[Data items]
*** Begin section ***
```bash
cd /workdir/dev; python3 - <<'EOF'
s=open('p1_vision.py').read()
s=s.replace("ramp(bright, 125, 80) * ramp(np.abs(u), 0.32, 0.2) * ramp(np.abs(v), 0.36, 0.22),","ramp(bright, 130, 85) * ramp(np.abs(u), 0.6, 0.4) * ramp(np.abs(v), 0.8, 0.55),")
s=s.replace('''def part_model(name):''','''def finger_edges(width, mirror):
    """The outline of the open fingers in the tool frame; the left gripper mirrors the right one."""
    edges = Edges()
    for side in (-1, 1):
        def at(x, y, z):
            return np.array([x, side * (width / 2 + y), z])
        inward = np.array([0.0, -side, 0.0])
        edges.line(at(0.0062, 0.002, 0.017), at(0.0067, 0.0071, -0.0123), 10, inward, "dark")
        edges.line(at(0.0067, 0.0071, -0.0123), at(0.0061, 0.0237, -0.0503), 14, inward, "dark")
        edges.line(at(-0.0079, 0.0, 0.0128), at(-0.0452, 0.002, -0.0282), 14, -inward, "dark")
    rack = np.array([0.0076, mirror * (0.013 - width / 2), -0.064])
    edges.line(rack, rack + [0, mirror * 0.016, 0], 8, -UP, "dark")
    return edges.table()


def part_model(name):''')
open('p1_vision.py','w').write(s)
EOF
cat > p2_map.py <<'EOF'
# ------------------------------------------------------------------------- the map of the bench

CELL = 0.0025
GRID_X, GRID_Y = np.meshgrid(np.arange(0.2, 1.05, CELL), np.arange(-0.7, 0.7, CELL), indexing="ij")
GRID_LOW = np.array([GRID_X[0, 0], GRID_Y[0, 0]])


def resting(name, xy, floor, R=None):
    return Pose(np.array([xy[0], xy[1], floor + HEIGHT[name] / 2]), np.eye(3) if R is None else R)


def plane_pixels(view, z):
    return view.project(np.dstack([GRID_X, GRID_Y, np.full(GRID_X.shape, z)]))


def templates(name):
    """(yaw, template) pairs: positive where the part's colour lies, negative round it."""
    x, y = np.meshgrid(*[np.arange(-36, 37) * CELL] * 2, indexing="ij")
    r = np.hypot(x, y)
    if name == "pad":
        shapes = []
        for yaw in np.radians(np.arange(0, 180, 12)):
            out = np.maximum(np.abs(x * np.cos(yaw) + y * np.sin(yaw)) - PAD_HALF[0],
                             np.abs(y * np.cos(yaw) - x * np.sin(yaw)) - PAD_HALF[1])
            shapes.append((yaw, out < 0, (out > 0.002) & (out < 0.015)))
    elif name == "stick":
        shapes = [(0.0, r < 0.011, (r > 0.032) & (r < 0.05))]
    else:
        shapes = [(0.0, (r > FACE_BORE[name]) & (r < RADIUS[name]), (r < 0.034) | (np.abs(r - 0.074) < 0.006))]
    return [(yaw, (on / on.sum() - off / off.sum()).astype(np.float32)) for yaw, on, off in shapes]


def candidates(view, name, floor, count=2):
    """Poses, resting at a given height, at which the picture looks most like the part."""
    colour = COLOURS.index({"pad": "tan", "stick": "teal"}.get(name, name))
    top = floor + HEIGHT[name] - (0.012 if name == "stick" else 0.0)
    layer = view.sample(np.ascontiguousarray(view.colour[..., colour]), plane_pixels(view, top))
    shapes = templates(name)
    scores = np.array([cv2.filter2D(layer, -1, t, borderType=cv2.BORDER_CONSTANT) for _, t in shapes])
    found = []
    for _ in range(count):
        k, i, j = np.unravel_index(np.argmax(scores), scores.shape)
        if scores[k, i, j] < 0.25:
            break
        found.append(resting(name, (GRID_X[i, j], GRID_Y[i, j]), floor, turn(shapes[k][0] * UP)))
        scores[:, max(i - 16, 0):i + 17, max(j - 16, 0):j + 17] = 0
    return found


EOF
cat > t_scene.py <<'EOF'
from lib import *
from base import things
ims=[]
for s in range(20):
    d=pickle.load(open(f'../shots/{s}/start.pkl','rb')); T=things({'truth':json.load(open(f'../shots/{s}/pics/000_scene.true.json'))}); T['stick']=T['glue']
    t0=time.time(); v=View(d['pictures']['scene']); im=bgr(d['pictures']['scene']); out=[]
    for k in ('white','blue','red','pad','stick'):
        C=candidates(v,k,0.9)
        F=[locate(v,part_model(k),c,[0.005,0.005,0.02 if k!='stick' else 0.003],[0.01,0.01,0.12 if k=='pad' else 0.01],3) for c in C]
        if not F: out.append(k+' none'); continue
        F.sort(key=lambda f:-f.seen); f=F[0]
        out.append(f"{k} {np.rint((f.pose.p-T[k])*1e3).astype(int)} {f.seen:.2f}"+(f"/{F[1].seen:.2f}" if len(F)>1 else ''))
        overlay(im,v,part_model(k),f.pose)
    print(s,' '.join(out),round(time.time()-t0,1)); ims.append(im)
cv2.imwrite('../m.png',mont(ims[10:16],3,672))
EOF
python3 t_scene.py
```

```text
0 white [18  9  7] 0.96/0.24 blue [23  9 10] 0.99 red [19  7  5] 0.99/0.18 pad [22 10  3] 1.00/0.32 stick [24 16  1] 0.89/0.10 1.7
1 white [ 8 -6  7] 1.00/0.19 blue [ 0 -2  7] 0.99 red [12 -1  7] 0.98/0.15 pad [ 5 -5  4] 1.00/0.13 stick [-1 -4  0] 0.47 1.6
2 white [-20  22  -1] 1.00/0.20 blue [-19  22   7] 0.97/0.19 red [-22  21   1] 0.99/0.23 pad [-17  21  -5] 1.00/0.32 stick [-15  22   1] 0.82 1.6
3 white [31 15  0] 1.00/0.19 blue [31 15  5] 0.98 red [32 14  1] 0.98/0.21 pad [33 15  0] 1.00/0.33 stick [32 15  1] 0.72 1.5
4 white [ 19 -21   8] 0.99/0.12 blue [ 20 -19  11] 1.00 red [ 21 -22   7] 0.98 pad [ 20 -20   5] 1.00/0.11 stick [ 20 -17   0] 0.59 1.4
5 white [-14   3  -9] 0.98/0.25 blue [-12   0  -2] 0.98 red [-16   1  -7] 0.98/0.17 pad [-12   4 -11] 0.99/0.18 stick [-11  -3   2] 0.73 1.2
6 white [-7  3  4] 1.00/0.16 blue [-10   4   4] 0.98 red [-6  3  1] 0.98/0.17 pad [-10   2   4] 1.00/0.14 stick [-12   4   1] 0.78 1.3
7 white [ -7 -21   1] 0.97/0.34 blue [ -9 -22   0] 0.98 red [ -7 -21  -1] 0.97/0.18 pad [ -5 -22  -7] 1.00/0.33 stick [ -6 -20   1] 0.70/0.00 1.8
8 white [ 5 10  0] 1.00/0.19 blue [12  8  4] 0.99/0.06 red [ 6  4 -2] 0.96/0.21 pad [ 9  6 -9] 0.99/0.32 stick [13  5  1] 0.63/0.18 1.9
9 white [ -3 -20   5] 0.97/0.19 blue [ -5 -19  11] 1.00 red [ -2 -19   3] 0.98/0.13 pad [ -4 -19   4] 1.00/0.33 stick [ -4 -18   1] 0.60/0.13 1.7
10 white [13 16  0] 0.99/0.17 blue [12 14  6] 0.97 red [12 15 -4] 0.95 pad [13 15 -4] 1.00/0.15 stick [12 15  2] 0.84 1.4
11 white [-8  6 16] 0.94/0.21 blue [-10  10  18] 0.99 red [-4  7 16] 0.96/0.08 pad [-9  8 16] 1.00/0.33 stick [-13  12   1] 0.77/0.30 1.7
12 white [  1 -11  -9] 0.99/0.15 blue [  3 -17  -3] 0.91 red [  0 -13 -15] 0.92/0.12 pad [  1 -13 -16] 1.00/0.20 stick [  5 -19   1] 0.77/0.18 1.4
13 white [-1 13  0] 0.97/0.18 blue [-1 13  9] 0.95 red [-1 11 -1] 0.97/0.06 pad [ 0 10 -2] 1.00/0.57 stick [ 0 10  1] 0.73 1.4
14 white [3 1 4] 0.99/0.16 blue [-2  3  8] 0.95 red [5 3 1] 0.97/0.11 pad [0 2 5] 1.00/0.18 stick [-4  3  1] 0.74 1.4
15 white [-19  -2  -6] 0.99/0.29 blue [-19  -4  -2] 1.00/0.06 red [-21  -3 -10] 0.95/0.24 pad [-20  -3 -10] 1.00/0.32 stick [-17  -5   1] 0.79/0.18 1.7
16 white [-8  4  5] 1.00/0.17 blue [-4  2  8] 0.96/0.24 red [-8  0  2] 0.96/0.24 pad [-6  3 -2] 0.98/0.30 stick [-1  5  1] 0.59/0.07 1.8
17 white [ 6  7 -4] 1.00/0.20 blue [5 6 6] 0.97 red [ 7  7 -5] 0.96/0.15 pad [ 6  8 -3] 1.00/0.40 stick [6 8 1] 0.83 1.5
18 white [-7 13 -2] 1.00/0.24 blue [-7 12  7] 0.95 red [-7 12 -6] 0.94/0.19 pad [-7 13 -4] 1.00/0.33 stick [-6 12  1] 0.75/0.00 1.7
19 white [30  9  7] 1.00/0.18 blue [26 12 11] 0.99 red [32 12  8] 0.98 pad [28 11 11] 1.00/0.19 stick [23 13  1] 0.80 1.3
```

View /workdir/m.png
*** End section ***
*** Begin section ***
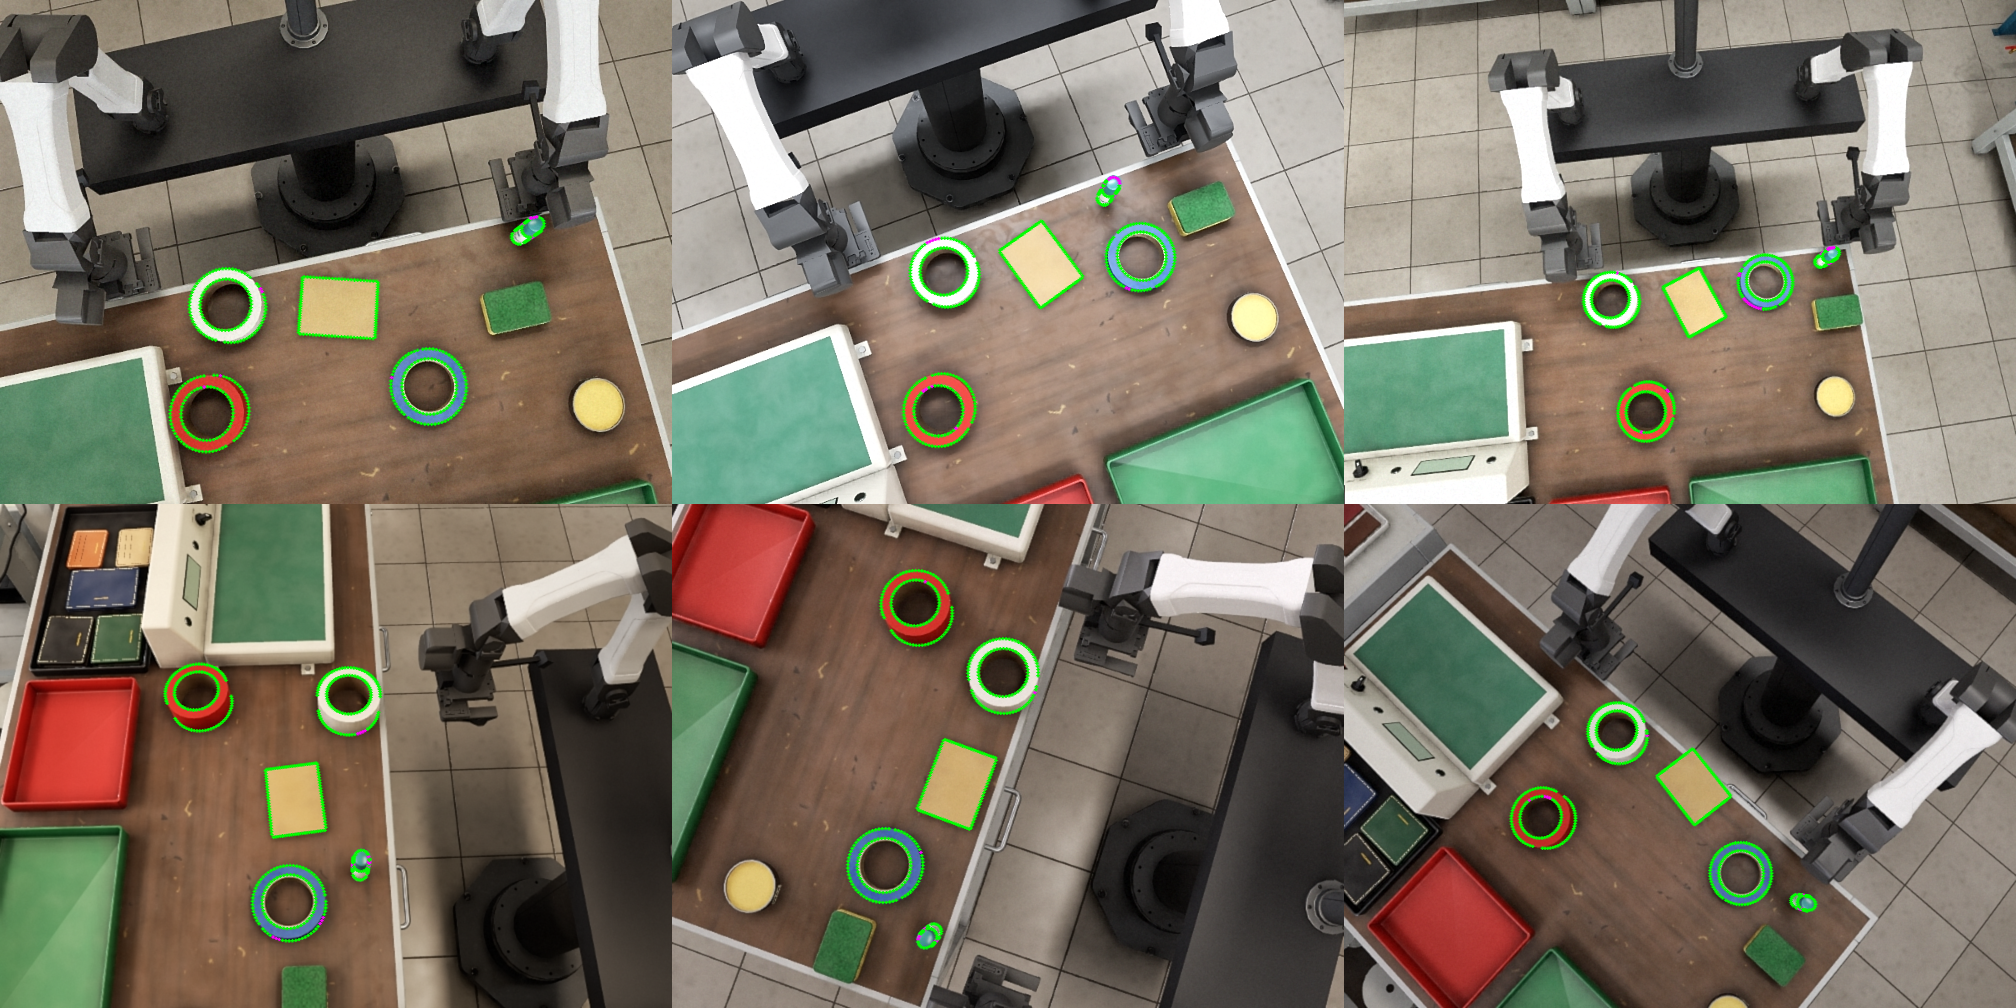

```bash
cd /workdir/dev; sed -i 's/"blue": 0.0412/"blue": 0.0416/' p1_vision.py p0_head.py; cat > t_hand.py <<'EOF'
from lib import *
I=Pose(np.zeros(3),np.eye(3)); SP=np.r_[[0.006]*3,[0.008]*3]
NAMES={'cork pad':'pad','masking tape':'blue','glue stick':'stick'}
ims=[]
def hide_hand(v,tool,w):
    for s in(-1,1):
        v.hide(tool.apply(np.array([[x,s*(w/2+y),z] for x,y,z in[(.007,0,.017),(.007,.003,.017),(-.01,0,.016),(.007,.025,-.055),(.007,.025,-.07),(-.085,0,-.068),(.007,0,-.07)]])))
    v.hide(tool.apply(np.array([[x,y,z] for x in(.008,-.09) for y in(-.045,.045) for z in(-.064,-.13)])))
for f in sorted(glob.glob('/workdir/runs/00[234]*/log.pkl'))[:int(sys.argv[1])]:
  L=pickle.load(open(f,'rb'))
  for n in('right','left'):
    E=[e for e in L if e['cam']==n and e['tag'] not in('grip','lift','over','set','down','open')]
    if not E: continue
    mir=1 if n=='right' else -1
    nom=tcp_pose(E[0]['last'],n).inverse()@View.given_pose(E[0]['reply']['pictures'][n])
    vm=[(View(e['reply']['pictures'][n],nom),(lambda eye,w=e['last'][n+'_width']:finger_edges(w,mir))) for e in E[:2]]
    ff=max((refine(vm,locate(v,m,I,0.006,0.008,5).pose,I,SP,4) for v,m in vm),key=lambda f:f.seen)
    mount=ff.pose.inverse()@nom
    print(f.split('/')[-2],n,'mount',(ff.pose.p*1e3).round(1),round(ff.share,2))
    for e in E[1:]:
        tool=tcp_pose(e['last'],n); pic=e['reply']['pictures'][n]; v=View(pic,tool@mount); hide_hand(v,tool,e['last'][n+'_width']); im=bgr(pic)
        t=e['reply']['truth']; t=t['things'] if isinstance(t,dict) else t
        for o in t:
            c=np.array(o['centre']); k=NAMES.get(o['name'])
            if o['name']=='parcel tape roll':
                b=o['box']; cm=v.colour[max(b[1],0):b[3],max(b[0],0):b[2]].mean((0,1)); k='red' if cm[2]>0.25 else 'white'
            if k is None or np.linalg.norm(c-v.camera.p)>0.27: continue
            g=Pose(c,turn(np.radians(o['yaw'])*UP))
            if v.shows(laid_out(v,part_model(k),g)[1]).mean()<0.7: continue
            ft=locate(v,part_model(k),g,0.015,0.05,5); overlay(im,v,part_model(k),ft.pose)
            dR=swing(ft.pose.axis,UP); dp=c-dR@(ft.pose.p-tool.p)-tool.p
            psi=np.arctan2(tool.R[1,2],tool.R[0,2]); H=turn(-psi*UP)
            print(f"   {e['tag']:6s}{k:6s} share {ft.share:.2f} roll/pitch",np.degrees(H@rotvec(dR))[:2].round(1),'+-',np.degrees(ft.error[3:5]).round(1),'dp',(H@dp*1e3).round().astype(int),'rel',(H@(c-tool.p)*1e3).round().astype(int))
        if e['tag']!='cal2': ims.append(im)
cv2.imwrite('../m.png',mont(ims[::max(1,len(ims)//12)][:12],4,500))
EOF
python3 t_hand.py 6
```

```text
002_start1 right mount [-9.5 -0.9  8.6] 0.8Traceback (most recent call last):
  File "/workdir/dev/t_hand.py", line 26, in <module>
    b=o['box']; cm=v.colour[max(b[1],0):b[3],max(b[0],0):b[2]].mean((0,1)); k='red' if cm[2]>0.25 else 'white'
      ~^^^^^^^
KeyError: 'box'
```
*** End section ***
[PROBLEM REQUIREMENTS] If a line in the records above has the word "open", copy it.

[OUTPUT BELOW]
s=open('p1_vision.py').read()
    """The outline of the open fingers in the tool frame; the left gripper mirrors the right one."""
open('p1_vision.py','w').write(s)
    d=pickle.load(open(f'../shots/{s}/start.pkl','rb')); T=things({'truth':json.load(open(f'../shots/{s}/pics/000_scene.true.json'))}); T['stick']=T['glue']
  L=pickle.load(open(f,'rb'))
    E=[e for e in L if e['cam']==n and e['tag'] not in('grip','lift','over','set','down','open')]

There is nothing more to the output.